Die Umsetzung des Beschwer­de­führers vom konfes­si­ons­ge­bundenen Fach "Neues Testament" auf das nicht mehr konfes­si­ons­ge­bundene Fach "Geschichte und Literatur des frühen Christentums" und seine Entfernung aus der Ausbildung des theologischen Nachwuchses berücksichtigen das kirchliche Selbst­be­stim­mungsrecht und fördern den Zweck der Bewahrung der Funkti­o­ns­fä­higkeit der theologischen Fakultät. Die Übertragung des neuen Faches ist dem Beschwer­de­führer zumutbar, weil er seine Stellung als Hochschullehrer behält und ihm ein seinem ursprünglichen Fach weitgehend ähnliches Fach übertragen wurde. Er kann weiterhin ungehindert Lehrver­an­stal­tungen anbieten, in einem von ihm selbst bestimmten Bereich forschen und publizieren sowie den Studenten die Ergebnisse seiner Forschung vermitteln. Auch die Folgen der Umsetzung für die Stellung des Beschwer­de­führers in Lehre und Prüfung machen die Maßnahme nicht unzumutbar. Allerdings beeinträchtigt die Nicht­be­rück­sich­tigung des neuen Faches des Beschwer­de­führers in den Prüfungs- und Studien­ord­nungen der theologischen Fakultät seine Lehrfreiheit nicht unerheblich. Den Hochschul­lehrern stehen Rechte auf Teilhabe an der amtsprägenden Tätigkeit der Studen­te­n­aus­bildung und der Nachwuchs­för­derung zu. Die Fachgerichte sind jedoch ohne Verfas­sungs­verstoß davon ausgegangen, dass eine angemessene Einordnung des neuen Faches des Beschwer­de­führers in Studien- und Prüfungs­ord­nungen noch möglich ist, und dass die Durchsetzung eines entsprechenden Begehrens nicht Sache des vorliegenden Verfahrens, sondern zukünftiger Verhandlungen ist.

Quelle: ra-online, Pressemitteilung Nr. 14/09 des BVerfG vom 18.02.2009

der Leitsatz

1. Für Hochschullehrer ist Kern der Wissen­schafts­freiheit das Recht, ihr Fach in Forschung und Lehre zu vertreten. Soweit staatliche Maßnahmen, die auf ihre Stellung als beamtete Hochschullehrer einwirken, spezifisch wissen­schafts­re­levante Aspekte ihrer Tätigkeit betreffen, ist Art. 5 Abs. 3 GG und nicht Art. 33 Abs. 5 GG Prüfungsmaßstab.

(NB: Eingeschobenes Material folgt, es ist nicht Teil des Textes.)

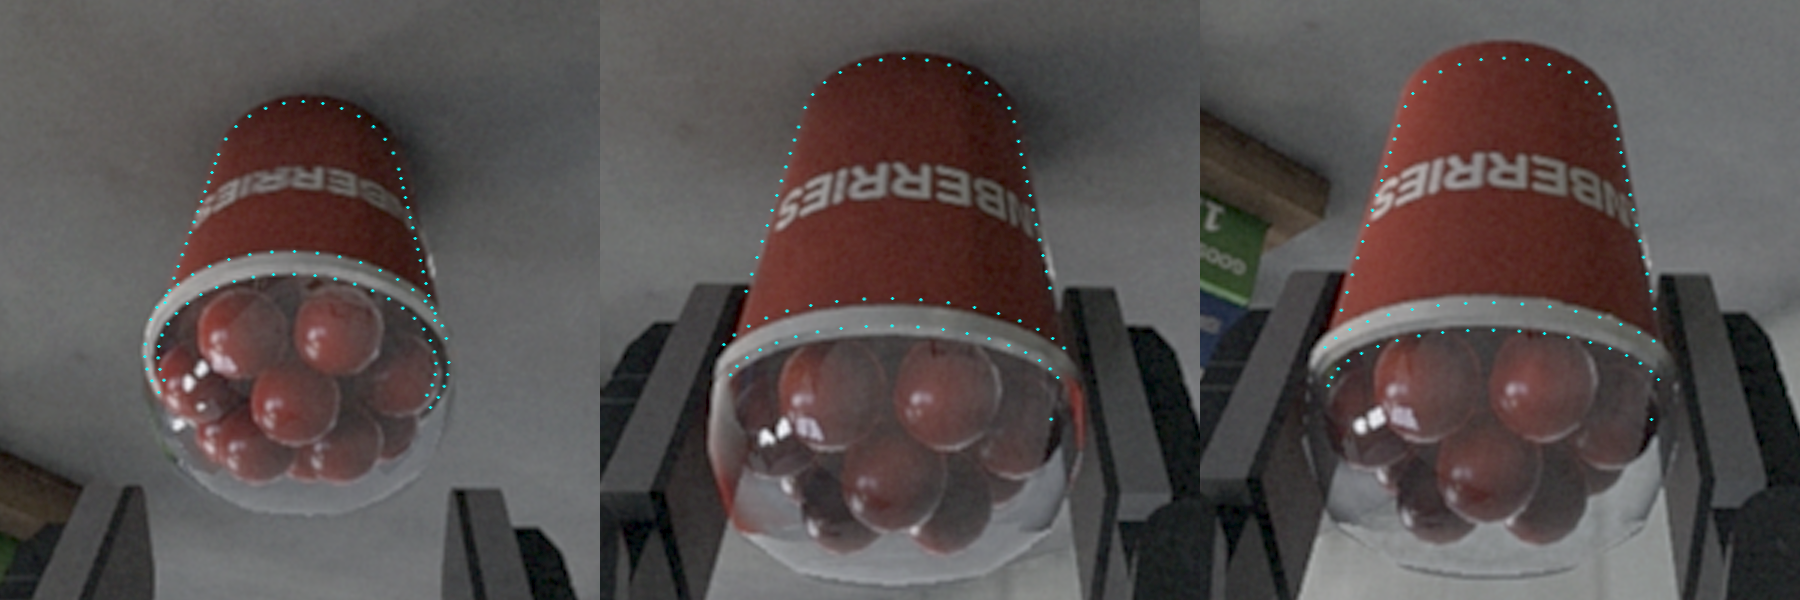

2. Das Grundgesetz erlaubt die Errichtung theologischer Fakultäten an staatlichen Hochschulen im Rahmen von Recht und Pflicht des Staates, Bildung und Wissenschaft an den staatlichen Universitäten zu organisieren. Dabei muss der Staat das Selbst­be­stim­mungsrecht der Religi­o­ns­ge­mein­schaft berücksichtigen, deren Theologie Gegenstand des Unterrichts ist.

3. Die Wissen­schafts­freiheit von Hochschul­lehrern der Theologie findet ihre Grenzen am Selbst­be­stim­mungsrecht der Religi­o­ns­ge­mein­schaft und an dem durch Art. 5 Abs. 3 GG geschützten Recht der Fakultät, ihre Identität als theologische Fakultät zu wahren und ihre Aufgaben in der Theolo­ge­n­aus­bildung zu erfüllen.

4. Zum Recht der Hochschullehrer auf Teilhabe an der akademischen Ausbildung.